This article is Part Four in a series exploring better approaches to project management and development workflows.
- Part 1 - Rethinking Project Management
- Part 2 - Reimagining Project Management
- Part 3 - Closing the Loop on AI-Driven Development
The series began with a simple observation:
Project management often fails not because of people, but because of the systems we ask them to work inside.
In many organizations, the process devolves into something familiar:
- PMs chasing developers for ticket updates
- Developers updating tickets purely for reporting purposes
- Status meetings reconciling conflicting information
Instead of reflecting reality, the system becomes administrative theater — thus I began exploring an alternative approach.
Step 1 — Make Tickets the Source of Truth
The first idea in this series was straightforward:
What if tickets themselves were the source of truth for project state? Instead of manually assembling status reports, project state should be derived directly from the underlying work items.
If tickets are accurate and structured properly, they should already contain everything needed to understand:
- progress
- bottlenecks
- schedule slip
- workflow flow
In other words, status should emerge from the data, not from meetings.
Step 2 — Prototyping Against Jira
To test that idea, I built a prototype that analyzed ticket data from Jira. The prototype pulled ticket information and used it to generate reports showing things like:
- which tickets were on schedule
- which tickets slipped
- possible causes of delays
Conceptually, the approach worked. But the experiment also exposed something important. The real value wasn’t Jira itself. The value was the structure of the data and how it could be analyzed, which raised a natural question.
Step 3 — Do We Even Need the SaaS Tool?
If the real value lies in the ticket data model and the analysis pipeline, why depend on a large SaaS platform at all? Instead of storing tickets in a proprietary database, I experimented with a much simpler approach — tickets stored as JSON documents in Git repositories.
This immediately provided a number of advantages:
- version history through Git
- transparent data structures
- branch-based workflows
- code review for process changes
- no dependency on proprietary systems
At that point the system needed tooling.
Step 4 — Building the CLI Tool
The first implementation was a command-line interface (CLI).
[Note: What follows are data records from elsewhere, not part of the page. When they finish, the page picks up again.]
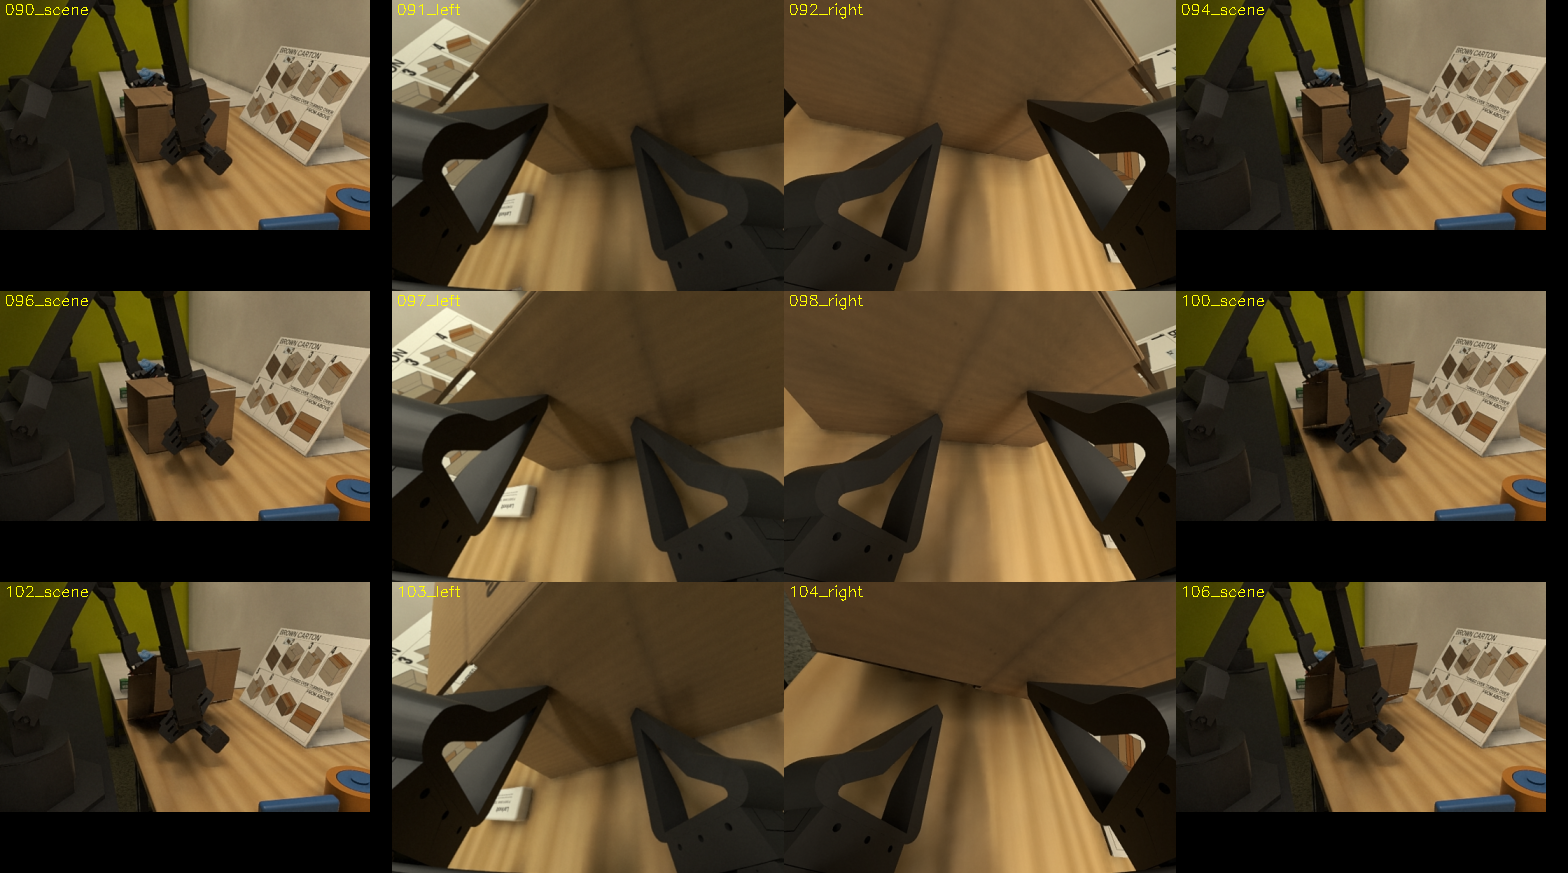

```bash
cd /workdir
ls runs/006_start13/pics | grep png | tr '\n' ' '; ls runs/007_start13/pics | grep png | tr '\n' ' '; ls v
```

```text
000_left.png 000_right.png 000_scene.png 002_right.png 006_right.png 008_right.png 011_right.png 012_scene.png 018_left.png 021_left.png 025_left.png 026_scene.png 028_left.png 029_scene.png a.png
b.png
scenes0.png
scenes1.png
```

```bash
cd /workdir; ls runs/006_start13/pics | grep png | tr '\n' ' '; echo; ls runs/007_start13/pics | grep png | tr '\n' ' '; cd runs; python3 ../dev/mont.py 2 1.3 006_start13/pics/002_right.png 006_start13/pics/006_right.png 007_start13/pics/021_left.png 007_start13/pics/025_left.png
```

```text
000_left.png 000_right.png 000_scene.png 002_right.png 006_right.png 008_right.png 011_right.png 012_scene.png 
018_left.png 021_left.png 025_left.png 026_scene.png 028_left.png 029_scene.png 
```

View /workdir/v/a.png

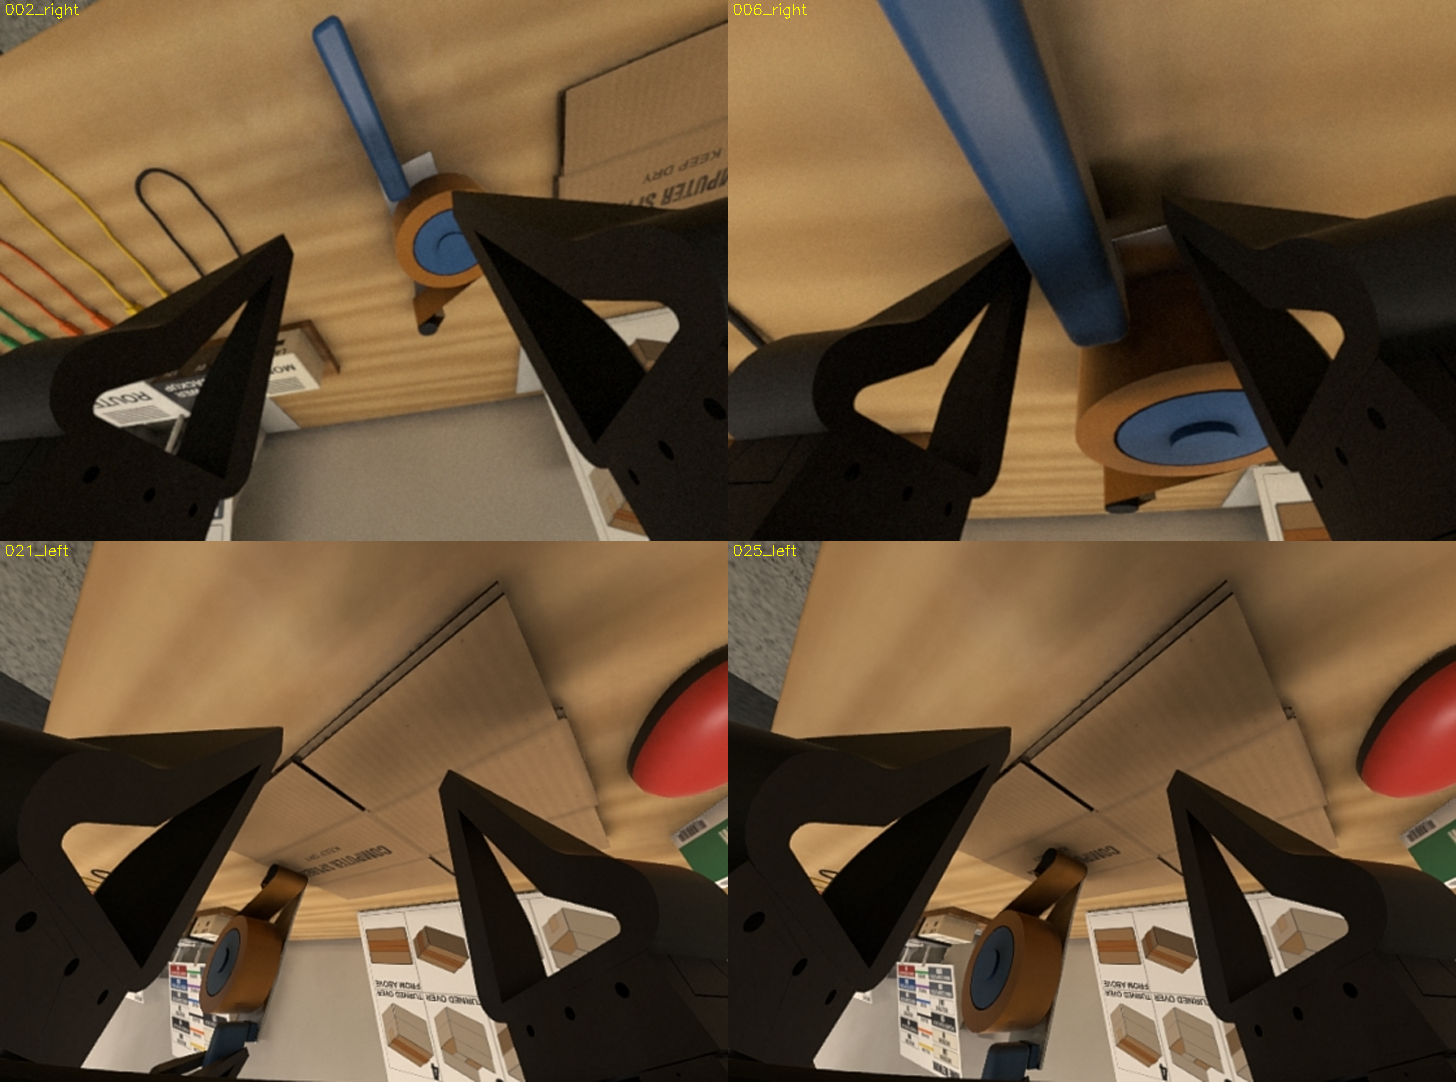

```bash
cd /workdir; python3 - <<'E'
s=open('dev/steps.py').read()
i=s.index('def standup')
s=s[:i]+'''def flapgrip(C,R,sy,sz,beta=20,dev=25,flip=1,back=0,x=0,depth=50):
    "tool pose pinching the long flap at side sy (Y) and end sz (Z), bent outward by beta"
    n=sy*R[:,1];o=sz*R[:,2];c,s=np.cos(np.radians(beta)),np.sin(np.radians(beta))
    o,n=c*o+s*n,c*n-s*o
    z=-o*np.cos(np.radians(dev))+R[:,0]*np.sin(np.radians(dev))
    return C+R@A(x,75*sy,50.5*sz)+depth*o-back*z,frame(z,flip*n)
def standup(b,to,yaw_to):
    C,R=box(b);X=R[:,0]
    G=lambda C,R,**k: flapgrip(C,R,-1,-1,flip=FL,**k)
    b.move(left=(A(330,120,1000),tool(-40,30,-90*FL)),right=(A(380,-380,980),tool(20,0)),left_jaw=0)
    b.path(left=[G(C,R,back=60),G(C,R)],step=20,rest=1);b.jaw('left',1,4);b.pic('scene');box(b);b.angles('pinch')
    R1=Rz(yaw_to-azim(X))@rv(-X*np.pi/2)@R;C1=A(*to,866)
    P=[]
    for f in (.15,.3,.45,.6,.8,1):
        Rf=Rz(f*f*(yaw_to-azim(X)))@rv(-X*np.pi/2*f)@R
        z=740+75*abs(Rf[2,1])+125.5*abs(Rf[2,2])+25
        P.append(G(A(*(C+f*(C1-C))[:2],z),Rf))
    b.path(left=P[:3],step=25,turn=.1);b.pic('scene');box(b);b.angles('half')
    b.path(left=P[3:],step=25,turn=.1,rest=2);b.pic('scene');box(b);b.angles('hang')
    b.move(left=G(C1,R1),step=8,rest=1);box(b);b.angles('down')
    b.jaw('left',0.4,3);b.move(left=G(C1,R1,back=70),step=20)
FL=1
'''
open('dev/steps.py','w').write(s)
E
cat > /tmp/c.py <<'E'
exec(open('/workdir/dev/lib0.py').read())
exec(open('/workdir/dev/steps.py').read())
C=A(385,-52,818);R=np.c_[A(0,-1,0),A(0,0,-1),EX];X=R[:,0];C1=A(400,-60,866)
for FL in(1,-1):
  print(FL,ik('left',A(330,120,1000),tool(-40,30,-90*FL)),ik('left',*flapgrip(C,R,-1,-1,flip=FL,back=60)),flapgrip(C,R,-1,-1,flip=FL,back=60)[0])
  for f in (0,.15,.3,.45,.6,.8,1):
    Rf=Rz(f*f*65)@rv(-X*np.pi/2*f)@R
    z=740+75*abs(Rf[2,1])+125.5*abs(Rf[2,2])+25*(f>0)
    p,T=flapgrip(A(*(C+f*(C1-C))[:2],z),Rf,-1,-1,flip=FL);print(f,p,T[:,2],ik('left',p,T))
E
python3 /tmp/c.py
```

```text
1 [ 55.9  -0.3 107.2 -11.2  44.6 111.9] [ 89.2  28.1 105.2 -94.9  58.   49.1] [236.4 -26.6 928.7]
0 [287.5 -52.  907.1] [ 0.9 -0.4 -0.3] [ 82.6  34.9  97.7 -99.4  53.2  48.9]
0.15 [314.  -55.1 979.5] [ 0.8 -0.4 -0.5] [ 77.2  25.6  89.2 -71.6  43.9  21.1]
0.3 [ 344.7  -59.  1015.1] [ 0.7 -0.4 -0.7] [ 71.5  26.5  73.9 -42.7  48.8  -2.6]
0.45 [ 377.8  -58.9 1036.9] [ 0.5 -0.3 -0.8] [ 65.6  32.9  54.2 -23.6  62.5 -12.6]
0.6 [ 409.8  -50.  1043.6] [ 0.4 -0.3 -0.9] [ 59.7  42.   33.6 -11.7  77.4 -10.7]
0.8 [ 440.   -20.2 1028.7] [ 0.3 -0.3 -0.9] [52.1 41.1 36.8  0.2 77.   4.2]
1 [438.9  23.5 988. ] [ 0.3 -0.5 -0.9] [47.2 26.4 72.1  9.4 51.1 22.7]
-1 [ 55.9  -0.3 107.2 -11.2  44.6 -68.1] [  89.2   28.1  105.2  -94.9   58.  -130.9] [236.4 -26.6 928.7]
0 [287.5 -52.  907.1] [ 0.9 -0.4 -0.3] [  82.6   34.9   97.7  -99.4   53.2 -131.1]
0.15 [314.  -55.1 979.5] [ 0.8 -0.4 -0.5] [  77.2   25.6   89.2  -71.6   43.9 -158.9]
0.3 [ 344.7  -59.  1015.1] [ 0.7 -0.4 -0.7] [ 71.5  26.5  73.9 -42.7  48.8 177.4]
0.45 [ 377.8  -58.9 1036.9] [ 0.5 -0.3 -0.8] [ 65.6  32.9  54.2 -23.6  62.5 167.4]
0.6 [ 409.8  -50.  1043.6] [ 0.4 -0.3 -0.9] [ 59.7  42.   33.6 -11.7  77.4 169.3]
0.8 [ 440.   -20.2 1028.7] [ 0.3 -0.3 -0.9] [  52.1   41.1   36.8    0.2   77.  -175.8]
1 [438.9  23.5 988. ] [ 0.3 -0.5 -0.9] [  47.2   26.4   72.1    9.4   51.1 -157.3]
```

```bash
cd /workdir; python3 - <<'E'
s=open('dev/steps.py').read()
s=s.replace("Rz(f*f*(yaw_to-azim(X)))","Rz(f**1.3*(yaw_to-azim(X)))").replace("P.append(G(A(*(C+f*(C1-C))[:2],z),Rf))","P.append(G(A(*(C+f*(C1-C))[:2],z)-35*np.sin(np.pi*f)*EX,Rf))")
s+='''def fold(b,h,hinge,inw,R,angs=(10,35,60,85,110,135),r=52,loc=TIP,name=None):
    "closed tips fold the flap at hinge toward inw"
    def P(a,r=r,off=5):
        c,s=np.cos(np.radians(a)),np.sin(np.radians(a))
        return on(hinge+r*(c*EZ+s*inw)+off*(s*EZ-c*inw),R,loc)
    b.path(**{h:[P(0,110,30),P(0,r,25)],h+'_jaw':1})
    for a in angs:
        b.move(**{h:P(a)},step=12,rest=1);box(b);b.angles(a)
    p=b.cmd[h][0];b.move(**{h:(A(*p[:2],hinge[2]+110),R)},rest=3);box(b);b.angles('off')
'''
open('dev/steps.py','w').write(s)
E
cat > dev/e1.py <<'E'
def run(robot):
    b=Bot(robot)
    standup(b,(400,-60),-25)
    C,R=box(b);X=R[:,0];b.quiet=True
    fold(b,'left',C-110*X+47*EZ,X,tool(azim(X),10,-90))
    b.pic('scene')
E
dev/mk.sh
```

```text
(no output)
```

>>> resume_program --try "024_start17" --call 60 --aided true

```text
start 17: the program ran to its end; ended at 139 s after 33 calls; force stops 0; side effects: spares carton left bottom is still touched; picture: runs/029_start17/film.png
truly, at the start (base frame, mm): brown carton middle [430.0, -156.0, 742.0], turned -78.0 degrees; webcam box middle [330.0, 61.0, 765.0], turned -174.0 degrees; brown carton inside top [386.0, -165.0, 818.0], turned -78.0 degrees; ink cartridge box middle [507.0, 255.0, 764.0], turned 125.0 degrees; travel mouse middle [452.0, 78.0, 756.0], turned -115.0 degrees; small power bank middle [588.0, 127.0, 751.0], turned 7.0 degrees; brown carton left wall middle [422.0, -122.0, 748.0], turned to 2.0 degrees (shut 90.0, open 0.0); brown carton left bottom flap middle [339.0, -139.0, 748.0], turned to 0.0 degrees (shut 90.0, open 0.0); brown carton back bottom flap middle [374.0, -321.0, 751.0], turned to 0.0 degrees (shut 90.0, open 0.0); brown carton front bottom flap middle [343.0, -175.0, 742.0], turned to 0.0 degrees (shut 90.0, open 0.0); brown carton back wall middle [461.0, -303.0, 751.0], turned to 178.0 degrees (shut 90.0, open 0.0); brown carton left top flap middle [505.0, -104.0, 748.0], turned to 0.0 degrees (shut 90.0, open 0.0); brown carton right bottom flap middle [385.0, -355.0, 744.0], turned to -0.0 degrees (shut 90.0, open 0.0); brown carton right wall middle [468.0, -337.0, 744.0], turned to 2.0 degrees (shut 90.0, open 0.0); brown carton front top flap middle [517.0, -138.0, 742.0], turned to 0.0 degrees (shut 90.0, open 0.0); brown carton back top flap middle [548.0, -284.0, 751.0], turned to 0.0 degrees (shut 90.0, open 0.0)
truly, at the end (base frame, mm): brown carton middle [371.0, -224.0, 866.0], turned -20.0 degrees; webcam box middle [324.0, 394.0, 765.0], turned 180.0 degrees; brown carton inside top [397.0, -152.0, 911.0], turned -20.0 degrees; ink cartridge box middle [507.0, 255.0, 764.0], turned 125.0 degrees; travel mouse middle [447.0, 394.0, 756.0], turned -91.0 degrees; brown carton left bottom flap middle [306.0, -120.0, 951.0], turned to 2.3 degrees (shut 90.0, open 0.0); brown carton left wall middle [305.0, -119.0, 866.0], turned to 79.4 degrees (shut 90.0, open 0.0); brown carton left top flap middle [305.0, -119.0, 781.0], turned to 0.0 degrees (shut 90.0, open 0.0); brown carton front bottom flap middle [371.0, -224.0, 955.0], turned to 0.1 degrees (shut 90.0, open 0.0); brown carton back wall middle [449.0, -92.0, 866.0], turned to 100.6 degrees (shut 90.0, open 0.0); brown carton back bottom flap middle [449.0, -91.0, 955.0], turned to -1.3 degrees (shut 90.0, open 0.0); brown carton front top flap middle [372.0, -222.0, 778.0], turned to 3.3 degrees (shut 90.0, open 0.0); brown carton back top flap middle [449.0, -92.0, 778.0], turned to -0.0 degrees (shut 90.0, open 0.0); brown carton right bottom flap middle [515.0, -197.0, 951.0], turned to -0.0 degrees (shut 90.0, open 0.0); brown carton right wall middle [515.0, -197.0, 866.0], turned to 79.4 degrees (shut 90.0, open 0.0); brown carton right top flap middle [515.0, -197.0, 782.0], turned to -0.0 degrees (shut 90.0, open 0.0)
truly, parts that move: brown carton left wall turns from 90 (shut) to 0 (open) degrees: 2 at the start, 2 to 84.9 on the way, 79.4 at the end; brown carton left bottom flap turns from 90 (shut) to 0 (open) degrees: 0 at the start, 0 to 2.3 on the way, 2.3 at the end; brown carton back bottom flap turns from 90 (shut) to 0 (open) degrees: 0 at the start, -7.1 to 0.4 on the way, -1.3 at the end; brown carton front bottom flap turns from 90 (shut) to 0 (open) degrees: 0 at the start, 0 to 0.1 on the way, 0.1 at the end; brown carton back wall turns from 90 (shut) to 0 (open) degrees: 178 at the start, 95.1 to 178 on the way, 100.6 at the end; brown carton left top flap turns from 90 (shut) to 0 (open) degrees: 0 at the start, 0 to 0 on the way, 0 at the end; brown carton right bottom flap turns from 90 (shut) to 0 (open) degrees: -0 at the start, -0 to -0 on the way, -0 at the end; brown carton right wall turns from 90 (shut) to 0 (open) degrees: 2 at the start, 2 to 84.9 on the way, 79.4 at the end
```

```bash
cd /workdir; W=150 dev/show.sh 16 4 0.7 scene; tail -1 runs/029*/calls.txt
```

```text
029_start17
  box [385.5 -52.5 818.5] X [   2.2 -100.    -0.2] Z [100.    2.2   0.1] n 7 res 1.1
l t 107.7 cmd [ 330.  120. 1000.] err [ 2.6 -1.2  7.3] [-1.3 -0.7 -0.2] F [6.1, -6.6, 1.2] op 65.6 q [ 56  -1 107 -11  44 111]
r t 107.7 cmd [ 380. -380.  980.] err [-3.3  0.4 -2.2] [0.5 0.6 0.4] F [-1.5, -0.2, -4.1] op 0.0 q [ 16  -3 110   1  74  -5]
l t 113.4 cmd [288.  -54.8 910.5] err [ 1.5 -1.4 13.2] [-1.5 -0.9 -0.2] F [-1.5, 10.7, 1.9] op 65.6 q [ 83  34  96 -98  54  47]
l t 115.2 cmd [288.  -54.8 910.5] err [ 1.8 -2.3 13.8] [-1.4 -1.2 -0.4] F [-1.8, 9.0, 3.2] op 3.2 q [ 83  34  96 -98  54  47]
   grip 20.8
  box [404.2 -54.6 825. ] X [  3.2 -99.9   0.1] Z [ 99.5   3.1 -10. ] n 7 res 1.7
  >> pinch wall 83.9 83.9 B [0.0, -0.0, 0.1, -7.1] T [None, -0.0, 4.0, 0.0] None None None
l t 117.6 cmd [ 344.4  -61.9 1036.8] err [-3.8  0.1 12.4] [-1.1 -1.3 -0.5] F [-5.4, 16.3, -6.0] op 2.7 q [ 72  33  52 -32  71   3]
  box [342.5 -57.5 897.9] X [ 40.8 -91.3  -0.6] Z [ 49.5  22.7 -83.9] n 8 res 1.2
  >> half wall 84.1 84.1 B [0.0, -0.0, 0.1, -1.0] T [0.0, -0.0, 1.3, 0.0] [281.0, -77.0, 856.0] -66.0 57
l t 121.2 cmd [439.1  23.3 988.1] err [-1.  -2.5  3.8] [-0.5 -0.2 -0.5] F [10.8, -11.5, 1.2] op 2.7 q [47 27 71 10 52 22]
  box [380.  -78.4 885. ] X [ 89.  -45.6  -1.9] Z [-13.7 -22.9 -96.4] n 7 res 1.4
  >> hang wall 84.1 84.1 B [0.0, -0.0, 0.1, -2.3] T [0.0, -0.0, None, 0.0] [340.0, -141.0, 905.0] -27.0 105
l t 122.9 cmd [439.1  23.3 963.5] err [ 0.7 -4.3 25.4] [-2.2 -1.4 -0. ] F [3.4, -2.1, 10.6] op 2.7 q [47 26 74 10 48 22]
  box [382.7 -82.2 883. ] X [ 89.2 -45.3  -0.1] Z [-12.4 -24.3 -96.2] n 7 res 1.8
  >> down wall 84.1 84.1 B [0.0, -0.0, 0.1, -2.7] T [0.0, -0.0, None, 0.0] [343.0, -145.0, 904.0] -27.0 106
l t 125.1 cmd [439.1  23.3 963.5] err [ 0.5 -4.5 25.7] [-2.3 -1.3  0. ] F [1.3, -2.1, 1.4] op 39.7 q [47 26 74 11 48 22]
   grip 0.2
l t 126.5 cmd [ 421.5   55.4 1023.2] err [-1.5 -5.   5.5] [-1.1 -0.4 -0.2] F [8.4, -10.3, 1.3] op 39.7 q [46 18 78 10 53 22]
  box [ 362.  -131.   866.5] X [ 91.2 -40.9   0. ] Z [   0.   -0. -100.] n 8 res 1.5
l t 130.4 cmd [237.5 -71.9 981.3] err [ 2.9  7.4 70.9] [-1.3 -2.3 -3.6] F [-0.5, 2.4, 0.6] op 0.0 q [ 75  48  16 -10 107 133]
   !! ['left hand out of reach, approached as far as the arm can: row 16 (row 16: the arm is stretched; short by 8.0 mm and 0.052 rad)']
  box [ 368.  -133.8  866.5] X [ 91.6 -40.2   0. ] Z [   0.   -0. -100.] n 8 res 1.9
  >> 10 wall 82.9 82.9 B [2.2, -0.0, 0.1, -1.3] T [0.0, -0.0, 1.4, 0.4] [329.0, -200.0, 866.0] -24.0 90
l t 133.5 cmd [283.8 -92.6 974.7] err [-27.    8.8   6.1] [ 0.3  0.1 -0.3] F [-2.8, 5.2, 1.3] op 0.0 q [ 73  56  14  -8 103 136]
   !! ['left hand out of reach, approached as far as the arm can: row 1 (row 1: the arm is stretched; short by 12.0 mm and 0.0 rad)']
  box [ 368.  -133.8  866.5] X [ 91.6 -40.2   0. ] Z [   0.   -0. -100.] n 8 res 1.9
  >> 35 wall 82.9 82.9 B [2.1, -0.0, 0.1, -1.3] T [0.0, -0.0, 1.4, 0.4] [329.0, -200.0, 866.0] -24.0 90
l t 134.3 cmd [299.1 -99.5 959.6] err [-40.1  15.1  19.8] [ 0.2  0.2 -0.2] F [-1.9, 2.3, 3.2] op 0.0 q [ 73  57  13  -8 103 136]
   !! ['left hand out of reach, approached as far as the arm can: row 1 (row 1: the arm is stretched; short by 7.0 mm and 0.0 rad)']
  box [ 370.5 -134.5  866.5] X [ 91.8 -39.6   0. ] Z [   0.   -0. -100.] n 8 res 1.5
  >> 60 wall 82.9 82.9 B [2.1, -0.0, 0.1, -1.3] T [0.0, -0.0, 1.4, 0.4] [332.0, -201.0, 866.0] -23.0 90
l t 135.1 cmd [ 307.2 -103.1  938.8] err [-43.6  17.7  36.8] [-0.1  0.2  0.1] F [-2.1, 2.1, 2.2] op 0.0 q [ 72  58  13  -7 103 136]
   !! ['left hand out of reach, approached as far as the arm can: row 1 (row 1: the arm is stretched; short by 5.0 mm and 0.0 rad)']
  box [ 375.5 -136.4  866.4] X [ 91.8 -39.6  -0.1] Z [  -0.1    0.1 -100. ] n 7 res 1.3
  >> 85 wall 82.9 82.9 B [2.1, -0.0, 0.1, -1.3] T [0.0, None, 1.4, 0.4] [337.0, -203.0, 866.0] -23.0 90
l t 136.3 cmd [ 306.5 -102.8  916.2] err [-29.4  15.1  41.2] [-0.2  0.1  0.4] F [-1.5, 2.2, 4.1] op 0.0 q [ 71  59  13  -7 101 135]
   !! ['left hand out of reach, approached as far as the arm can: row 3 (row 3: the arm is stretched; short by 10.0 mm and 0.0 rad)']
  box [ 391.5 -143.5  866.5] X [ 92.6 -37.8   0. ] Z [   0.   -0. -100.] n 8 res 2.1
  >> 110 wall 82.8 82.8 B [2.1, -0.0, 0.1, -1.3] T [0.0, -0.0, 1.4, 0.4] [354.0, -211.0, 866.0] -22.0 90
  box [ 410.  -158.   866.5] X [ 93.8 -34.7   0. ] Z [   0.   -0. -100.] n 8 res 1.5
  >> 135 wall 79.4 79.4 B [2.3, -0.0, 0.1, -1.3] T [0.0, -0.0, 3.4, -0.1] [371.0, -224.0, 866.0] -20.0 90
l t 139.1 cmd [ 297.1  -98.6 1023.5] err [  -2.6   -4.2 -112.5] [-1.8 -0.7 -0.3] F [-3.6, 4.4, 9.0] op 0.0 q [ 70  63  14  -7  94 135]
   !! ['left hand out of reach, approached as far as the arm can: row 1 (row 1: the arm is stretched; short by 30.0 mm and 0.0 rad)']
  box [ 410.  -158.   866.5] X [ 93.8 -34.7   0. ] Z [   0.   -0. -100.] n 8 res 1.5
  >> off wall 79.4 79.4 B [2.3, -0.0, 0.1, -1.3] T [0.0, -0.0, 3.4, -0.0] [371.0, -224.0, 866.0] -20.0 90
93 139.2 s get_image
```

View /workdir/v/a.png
The CLI handles core operations such as:
- creating tickets
- promoting tickets through workflow states
- defining dependencies between tasks
- validating ticket structure
- organizing tickets within projects
Tickets themselves remain simple JSON documents committed to the repository. Git provides the audit trail. The CLI provides the operational tooling. This worked well, but it still left one obvious gap. A CLI is great for engineers. Not everyone loves living in a terminal.
Step 5 — Adding a Native UI
To make the system easier to use day-to-day, I sat down with my friend Claude and generated a Swift-based macOS application that sits on top of the CLI tool. The result is a small menu bar application that lives in the toolbar at the top of the screen.
Clicking the icon opens the ticket interface. On first launch, the application checks for existing projects.
In this case there were none yet, so the UI simply showed an empty project list.

Creating a Project
Next I created a project associated with an iOS application I recently wrote called Emberlog. Once the project exists, the application displays the ticket list for that project. Since the project was new, the list started empty.

Creating a Ticket
I then created the first ticket for the Emberlog project. Each ticket contains fields such as:
- task description
- effort estimate
- creator
- workflow state
- dependency relationships
One design choice here is worth highlighting. Most ticketing systems require users to manually select the next workflow state from a dropdown menu. This system does something simpler. Instead of choosing states, you just press Promote. The system automatically moves the ticket to the next step in the workflow.
The goal is simple:
- Reduce unnecessary cognitive overhead.


Modeling Dependencies
Project scheduling is handled through predecessor relationships. Rather than tracking both predecessors and successors, the system only stores predecessors. Successor relationships can be derived automatically.
This simplifies the data model while still enabling project visualizations such as:
- dependency graphs
- project timelines
- Gantt-style planning views

Early Results
At the time of writing, I’ve been using the tool for a couple of days across several personal and internal projects. So far the experience has been encouraging.
The system feels:
- lightweight
- fast
- easy to reason about
- tightly integrated with Git workflows
Of course, two days of usage is not a definitive evaluation. The real test will be sustained usage over the coming weeks.
Closing Thoughts
One of the goals of this series has been to demonstrate a full engineering cycle:
- Identify a broken process
- Propose a better model
- Prototype the idea
- Build the tooling
- Use it in real work
There’s a big difference between talking about better systems and actually operating inside one. This article marks the start of that final step. Now we’ll see how well the idea holds up in practice.